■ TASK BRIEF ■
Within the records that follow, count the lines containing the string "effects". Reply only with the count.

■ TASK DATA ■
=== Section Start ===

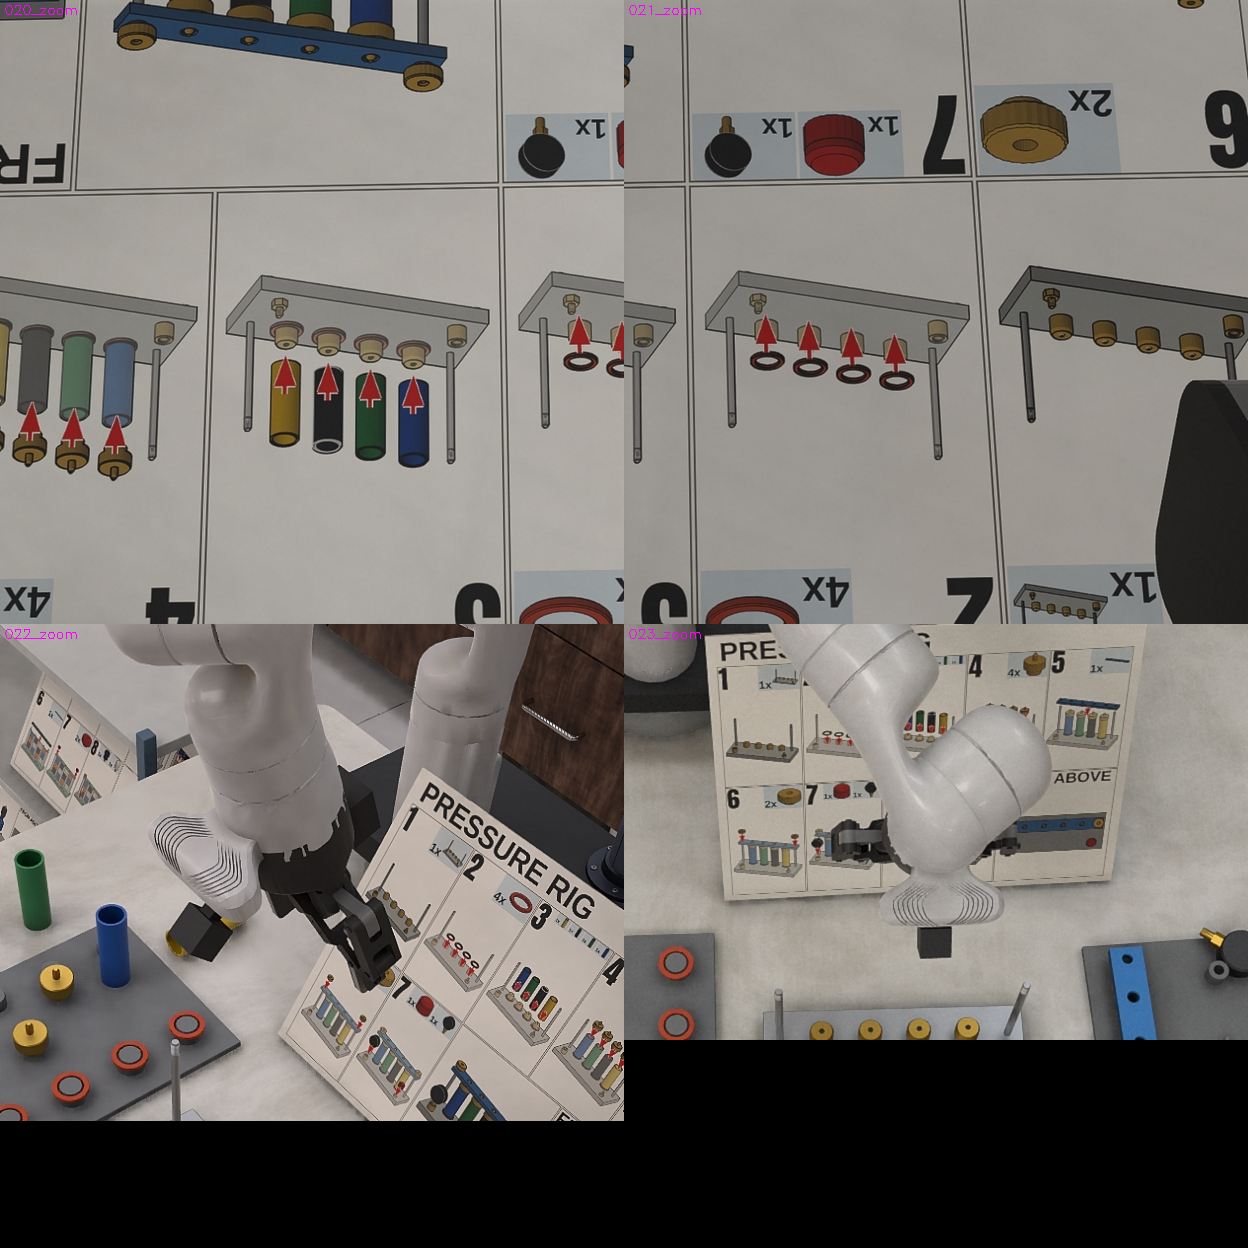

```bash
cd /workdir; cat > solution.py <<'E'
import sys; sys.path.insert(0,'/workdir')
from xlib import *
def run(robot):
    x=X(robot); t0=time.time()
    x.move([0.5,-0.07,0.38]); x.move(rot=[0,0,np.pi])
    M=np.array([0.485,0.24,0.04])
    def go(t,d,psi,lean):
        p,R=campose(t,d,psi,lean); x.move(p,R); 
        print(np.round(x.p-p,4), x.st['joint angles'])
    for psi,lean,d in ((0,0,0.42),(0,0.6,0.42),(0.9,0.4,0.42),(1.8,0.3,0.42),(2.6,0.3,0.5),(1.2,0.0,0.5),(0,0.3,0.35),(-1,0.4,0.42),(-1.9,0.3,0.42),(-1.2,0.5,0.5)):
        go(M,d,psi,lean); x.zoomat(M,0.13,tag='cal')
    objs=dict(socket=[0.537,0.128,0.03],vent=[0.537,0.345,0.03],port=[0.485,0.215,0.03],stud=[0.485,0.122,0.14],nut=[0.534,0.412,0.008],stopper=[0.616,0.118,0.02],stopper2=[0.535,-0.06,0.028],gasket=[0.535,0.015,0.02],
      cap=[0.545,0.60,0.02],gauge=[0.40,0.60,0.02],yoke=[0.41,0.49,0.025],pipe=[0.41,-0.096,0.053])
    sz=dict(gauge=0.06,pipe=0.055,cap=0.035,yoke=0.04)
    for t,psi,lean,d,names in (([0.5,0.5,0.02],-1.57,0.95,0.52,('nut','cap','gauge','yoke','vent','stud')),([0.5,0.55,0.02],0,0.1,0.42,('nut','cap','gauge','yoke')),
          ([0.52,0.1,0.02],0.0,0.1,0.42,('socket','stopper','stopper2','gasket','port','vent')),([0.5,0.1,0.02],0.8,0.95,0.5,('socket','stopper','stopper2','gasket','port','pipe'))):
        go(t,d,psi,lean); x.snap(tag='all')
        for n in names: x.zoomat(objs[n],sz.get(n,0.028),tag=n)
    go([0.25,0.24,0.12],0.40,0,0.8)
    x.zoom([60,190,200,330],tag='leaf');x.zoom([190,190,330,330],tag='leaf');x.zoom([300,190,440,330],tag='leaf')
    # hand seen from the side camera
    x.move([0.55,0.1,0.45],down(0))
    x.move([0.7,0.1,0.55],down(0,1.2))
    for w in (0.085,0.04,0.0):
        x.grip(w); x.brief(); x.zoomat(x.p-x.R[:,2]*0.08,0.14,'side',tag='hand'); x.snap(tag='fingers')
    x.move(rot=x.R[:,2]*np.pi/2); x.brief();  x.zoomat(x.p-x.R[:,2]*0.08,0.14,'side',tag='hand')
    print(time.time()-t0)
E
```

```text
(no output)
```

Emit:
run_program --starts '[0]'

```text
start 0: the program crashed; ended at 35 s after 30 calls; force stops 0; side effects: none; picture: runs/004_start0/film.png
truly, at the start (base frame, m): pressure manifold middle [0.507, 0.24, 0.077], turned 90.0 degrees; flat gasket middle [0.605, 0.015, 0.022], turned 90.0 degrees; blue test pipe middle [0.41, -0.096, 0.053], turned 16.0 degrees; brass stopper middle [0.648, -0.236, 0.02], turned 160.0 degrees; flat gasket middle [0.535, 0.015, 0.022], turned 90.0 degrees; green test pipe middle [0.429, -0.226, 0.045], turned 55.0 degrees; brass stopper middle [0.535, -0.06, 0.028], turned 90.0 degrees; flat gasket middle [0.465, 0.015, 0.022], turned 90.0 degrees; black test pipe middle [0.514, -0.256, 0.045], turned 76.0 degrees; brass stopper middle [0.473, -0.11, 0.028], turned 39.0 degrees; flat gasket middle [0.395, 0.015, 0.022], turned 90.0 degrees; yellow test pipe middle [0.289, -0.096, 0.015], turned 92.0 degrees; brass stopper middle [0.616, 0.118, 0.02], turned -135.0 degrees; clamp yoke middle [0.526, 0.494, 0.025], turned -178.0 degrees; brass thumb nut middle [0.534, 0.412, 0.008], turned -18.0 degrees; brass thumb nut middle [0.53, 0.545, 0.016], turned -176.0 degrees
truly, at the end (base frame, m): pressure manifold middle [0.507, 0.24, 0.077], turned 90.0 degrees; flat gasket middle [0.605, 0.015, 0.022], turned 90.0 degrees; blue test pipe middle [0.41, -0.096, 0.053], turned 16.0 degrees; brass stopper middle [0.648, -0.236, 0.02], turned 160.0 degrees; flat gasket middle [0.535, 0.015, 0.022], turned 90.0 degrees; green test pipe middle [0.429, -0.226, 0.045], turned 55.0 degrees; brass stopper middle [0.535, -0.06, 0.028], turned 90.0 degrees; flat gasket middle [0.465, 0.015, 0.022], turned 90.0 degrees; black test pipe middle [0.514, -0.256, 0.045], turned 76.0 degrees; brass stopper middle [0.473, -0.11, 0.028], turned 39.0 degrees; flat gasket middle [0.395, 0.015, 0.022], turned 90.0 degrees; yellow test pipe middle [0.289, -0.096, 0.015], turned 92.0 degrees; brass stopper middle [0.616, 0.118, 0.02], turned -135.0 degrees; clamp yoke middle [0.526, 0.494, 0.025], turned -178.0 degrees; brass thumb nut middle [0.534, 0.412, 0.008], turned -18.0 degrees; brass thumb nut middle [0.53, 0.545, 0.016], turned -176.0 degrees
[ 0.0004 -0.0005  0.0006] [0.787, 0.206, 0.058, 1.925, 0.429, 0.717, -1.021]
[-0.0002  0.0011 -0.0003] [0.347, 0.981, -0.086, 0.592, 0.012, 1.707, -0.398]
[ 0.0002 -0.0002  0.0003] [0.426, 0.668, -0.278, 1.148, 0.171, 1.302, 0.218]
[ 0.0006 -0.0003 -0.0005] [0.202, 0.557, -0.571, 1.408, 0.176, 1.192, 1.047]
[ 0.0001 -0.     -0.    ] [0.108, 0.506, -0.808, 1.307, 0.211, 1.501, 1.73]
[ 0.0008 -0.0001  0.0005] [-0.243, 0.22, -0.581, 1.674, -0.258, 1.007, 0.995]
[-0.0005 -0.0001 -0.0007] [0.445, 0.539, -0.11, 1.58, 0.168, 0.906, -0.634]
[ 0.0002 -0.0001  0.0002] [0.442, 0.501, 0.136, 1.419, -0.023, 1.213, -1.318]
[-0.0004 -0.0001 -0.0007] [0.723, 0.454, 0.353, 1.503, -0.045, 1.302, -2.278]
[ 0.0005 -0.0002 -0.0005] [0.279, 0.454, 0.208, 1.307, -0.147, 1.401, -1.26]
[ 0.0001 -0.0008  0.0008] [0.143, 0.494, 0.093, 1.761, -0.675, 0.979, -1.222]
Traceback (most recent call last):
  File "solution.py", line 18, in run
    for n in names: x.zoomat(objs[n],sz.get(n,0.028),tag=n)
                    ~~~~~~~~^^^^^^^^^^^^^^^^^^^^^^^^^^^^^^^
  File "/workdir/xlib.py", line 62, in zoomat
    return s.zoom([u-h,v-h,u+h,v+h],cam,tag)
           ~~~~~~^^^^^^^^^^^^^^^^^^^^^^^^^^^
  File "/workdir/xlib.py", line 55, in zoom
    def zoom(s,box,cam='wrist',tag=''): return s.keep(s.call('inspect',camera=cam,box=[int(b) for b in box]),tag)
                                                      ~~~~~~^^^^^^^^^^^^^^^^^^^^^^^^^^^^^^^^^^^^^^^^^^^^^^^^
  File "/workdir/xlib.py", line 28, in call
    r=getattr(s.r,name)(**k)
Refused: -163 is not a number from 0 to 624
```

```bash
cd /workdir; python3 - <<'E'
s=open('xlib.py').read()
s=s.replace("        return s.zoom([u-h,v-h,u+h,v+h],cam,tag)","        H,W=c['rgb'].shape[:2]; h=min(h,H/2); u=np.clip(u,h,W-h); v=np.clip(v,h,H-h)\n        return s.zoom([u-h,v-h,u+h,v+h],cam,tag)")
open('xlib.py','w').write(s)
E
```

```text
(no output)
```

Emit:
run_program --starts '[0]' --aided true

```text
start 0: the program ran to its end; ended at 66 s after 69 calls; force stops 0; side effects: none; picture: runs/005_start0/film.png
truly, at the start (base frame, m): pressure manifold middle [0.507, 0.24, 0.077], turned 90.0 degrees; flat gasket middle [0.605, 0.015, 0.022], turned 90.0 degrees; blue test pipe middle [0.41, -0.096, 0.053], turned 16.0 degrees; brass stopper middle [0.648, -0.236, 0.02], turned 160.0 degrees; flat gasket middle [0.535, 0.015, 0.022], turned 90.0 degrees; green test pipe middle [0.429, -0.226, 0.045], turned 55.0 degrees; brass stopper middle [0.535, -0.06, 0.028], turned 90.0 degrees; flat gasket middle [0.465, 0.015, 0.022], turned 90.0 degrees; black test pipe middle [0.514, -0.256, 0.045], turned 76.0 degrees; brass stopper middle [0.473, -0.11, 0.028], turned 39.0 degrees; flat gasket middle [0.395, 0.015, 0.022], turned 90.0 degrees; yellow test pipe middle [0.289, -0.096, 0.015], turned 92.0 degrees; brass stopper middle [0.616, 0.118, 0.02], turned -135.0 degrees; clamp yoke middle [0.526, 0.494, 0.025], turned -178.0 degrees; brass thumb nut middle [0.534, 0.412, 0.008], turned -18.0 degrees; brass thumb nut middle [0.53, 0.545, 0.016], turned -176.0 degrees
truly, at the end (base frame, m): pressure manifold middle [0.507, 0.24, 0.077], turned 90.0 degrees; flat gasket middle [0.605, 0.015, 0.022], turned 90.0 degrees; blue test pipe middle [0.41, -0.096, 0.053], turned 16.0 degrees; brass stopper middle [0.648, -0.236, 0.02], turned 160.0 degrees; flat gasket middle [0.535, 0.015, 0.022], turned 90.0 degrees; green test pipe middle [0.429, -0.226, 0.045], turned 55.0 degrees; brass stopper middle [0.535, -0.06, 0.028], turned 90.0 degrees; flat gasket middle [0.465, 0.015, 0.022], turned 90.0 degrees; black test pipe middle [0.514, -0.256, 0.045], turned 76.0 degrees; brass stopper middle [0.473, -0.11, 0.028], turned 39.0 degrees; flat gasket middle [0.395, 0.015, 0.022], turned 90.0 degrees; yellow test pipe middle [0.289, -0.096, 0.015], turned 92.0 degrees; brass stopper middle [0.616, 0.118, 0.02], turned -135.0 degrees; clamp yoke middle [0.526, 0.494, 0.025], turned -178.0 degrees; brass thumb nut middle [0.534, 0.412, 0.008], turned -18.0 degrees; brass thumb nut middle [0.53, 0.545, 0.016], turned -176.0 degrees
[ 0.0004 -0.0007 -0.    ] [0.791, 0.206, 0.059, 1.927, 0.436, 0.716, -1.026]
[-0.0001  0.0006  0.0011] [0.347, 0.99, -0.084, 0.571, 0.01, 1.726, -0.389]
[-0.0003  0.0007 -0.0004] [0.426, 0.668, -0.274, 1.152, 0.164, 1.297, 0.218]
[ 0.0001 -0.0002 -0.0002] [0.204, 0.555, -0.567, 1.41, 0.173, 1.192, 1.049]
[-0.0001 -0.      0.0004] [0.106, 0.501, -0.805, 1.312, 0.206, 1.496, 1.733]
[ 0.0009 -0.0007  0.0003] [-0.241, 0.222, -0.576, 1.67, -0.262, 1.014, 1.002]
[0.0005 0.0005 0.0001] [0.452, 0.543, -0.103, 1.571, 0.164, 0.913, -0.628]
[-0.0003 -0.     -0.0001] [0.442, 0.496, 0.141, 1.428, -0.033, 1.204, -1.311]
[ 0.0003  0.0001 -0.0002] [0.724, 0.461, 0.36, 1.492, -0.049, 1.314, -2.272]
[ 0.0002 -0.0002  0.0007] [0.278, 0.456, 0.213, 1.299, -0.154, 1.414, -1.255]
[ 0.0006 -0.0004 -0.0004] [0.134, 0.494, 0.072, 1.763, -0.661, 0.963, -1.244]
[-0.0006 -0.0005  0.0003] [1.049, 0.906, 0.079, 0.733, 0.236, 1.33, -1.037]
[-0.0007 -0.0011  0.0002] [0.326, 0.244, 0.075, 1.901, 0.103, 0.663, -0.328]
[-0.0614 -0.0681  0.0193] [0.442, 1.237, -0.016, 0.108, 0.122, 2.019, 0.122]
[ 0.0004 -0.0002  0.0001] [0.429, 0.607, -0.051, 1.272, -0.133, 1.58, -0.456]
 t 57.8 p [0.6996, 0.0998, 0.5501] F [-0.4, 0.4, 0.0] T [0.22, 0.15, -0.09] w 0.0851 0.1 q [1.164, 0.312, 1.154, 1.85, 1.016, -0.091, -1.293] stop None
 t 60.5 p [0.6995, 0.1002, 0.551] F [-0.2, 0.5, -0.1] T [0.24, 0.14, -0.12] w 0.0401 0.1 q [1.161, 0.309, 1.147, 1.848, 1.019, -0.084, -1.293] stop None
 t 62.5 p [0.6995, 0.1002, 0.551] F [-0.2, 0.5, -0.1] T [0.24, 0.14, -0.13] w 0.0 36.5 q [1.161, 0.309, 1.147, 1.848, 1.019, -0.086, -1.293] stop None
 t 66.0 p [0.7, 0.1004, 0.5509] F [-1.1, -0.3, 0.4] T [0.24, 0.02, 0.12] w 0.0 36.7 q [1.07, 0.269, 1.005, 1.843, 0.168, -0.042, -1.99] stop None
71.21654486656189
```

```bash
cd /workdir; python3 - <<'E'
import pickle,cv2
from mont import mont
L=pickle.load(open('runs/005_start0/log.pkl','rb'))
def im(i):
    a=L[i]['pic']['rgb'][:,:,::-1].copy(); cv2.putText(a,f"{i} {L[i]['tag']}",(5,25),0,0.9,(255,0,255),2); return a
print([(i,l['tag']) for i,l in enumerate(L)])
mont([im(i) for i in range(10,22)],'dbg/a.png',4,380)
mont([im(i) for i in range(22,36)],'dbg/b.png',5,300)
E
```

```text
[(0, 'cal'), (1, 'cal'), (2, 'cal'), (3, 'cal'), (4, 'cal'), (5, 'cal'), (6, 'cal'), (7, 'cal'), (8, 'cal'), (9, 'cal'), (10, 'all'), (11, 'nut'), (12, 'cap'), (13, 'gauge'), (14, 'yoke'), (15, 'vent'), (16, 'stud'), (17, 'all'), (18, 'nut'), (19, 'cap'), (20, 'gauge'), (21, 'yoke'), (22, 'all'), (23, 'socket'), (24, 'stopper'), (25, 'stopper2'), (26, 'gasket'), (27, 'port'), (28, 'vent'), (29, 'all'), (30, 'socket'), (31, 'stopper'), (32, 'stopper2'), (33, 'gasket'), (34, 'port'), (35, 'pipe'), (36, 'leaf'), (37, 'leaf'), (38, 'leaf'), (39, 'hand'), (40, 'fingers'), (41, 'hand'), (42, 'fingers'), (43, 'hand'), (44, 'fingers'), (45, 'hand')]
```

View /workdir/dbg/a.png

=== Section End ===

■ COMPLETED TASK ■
2